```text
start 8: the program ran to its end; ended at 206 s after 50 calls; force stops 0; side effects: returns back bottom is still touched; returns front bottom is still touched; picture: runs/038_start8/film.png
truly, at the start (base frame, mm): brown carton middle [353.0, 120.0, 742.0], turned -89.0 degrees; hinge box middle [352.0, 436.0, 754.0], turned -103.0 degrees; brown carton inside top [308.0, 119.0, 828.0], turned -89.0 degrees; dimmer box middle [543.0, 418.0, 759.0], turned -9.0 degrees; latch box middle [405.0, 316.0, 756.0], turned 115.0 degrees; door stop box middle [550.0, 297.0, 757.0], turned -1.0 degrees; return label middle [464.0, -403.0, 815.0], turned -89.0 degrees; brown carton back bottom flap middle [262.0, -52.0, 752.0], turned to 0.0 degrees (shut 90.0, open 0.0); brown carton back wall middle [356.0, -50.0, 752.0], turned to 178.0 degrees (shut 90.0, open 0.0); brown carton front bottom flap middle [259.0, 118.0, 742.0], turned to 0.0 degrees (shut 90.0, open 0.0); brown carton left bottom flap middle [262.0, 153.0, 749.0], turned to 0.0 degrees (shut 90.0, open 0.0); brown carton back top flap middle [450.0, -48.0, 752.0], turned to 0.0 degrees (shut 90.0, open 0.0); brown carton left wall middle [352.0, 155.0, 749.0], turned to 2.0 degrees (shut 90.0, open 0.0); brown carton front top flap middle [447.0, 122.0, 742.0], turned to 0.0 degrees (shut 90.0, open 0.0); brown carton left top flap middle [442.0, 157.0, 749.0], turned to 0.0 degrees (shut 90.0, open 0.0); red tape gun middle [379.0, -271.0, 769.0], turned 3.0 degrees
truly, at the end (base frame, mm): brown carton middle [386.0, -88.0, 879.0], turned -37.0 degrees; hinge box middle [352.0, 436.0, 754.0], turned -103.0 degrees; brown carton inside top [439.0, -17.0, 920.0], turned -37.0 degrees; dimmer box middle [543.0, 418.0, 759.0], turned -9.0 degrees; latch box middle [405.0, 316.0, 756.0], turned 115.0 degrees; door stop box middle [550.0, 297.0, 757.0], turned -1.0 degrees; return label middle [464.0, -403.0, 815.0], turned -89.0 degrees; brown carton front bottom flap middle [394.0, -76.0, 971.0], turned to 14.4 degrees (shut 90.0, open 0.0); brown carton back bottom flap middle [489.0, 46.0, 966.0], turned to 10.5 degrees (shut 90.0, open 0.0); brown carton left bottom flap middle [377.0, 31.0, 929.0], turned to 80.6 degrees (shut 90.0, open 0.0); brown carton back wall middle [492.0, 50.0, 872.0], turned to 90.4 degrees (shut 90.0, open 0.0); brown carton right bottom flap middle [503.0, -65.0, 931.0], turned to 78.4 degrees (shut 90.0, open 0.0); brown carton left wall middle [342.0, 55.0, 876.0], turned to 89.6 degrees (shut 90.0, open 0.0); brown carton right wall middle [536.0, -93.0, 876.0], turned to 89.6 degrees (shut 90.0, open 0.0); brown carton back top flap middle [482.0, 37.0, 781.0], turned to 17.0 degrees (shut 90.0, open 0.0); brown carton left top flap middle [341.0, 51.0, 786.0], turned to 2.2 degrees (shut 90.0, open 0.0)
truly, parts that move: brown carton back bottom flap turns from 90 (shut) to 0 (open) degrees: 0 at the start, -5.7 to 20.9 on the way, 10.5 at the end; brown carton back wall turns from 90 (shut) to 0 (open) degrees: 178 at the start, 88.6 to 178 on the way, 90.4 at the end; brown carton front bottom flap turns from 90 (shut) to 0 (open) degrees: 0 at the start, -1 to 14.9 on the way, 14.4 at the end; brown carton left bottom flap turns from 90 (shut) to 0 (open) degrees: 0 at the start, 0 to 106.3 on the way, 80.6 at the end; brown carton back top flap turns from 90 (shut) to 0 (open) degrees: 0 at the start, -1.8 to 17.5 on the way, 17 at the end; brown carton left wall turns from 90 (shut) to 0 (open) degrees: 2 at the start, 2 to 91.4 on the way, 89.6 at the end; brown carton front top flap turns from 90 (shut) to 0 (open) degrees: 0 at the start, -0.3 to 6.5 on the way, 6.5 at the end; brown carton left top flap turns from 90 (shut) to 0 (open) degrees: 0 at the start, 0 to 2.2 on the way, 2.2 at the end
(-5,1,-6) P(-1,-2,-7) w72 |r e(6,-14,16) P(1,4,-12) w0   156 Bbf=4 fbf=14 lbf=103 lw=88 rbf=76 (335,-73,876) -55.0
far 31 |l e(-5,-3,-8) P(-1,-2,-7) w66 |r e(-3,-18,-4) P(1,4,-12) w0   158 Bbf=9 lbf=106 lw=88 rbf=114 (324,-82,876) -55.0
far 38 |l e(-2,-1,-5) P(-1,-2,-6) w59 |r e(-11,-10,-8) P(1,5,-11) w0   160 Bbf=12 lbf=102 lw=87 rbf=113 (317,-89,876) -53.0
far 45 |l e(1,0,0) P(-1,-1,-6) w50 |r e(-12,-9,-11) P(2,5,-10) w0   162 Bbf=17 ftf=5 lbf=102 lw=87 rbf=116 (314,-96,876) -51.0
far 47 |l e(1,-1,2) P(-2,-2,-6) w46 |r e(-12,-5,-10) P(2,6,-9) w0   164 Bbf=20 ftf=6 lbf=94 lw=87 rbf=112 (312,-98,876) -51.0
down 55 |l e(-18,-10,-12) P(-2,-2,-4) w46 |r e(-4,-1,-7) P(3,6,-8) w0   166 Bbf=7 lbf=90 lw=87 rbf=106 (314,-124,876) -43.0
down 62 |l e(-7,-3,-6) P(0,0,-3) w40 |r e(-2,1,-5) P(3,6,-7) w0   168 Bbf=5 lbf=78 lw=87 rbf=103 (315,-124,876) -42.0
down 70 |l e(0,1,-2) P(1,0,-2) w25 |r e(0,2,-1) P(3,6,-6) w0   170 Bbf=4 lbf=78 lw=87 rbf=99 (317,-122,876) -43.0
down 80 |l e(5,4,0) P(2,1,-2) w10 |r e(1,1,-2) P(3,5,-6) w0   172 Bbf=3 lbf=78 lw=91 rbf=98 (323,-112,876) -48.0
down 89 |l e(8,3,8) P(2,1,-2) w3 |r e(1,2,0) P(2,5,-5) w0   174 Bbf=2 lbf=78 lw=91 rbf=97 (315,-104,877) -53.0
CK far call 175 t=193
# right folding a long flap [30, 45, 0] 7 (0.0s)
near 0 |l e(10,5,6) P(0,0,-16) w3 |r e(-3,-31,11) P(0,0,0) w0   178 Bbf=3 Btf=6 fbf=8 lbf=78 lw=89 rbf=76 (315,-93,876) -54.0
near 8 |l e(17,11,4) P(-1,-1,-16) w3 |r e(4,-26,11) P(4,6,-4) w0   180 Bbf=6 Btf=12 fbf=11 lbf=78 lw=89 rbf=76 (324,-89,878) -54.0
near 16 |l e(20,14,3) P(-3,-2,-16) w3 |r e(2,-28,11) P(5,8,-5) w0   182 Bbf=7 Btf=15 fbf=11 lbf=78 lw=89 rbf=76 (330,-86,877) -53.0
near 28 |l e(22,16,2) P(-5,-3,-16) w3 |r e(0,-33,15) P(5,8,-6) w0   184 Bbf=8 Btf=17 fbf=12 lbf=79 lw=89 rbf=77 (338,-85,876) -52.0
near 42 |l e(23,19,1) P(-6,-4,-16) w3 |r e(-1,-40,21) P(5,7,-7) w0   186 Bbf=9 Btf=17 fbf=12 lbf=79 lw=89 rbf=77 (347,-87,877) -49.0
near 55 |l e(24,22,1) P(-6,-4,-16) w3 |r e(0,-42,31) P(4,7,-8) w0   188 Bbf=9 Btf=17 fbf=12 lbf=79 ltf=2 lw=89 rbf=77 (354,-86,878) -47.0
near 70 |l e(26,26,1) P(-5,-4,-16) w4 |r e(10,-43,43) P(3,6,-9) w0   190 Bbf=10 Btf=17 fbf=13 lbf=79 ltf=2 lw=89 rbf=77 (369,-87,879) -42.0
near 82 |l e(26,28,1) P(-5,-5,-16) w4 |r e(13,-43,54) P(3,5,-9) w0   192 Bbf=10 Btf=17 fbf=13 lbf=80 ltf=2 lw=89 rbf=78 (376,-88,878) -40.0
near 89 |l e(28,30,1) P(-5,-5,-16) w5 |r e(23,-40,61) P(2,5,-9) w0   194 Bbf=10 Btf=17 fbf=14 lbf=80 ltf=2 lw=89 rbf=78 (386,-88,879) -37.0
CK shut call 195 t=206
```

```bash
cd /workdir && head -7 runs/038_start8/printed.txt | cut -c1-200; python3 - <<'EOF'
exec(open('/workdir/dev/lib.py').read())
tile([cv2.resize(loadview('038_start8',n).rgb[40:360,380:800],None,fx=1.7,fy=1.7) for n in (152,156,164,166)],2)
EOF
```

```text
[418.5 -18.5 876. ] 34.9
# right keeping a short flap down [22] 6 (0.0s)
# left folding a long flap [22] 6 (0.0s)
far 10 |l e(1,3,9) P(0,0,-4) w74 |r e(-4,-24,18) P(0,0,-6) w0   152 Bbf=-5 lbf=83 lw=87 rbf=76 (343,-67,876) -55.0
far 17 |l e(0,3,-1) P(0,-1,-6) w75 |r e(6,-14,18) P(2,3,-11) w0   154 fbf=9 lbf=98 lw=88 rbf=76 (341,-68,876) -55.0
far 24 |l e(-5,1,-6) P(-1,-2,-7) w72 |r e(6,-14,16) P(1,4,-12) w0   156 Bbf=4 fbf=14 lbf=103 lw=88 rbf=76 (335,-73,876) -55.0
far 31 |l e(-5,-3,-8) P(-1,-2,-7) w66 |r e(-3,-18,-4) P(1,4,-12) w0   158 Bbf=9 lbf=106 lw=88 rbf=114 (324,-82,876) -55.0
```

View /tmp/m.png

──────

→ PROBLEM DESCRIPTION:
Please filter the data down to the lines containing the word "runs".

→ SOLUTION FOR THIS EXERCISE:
start 8: the program ran to its end; ended at 206 s after 50 calls; force stops 0; side effects: returns back bottom is still touched; returns front bottom is still touched; picture: runs/038_start8/film.png
cd /workdir && head -7 runs/038_start8/printed.txt | cut -c1-200; python3 - <<'EOF'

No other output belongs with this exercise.